Wednesday, October 17, 2007

Palestinian Christan Tortured and Murdered

"We feel Rami was killed for his Christian faith"

The killing of a prominent Palestinian Christian activist on Sunday sent a shudder of fear through the Gaza Strip's tiny Christian community, which is feeling increasingly insecure since the Islamic Hamas seized control there last summer.

The body of Rami Khader Ayyad, the 32-year-old director of Gaza's only Christian bookstore, was found on a Gaza City street early Sunday. The body bore a visible gunshot wound to the head, and an official at Gaza's Shifa Hospital said he was also stabbed numerous times. Ayyad had been missing since Saturday afternoon.
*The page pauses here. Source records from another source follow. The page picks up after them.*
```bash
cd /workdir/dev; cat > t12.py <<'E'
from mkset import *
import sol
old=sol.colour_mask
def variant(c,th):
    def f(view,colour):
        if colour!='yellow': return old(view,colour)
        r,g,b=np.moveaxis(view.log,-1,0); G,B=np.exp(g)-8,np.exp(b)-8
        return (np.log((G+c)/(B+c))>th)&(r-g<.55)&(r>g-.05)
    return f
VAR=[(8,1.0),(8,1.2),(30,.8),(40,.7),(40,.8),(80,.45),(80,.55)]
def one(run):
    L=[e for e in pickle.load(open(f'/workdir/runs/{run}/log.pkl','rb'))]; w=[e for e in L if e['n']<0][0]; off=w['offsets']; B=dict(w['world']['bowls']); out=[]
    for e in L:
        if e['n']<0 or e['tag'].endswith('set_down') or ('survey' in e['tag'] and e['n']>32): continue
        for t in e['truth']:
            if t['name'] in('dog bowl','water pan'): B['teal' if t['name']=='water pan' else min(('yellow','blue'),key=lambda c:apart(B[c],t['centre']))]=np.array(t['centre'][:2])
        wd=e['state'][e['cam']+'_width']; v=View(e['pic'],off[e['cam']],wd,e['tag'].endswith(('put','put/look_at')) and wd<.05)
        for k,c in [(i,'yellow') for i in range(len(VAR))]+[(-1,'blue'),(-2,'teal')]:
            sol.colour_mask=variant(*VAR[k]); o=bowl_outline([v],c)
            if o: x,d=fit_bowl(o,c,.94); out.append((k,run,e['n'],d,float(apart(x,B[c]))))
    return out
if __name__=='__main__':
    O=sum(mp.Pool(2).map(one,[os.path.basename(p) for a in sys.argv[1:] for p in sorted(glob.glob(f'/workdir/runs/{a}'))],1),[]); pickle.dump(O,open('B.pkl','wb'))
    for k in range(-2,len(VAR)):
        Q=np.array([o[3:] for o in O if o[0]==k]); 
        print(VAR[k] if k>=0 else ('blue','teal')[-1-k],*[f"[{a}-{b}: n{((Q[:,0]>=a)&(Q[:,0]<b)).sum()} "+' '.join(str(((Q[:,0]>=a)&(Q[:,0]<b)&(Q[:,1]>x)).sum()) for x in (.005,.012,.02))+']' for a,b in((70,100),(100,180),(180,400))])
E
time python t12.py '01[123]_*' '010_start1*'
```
Ayyad's store, the Teacher's Bookshop, is associated with a Christian group called the Palestinian Bible Society. Ayyad regularly received anonymous death threats from people angry about his perceived missionary work, a rarity among Gaza's Christians, and in April, the bookstore was firebombed.

"We feel Rami was killed for his Christian faith," said Simon Azazian, a spokesman at the Bible Society's head office in Jerusalem.

About 3,200 Christians live in Gaza among 1.4 million Muslims. While Christians and Muslims have generally gotten along over the years, Christians have grown uneasy since Hamas routed forces of the secular Fatah movement and seized control of Gaza in June. During the takeover, vandals ransacked a Roman Catholic convent and an adjacent school, breaking crosses and smashing the face of a ceramic Jesus.

As in other Muslims majority areas, the population of Christians in Gaza is steadily declining.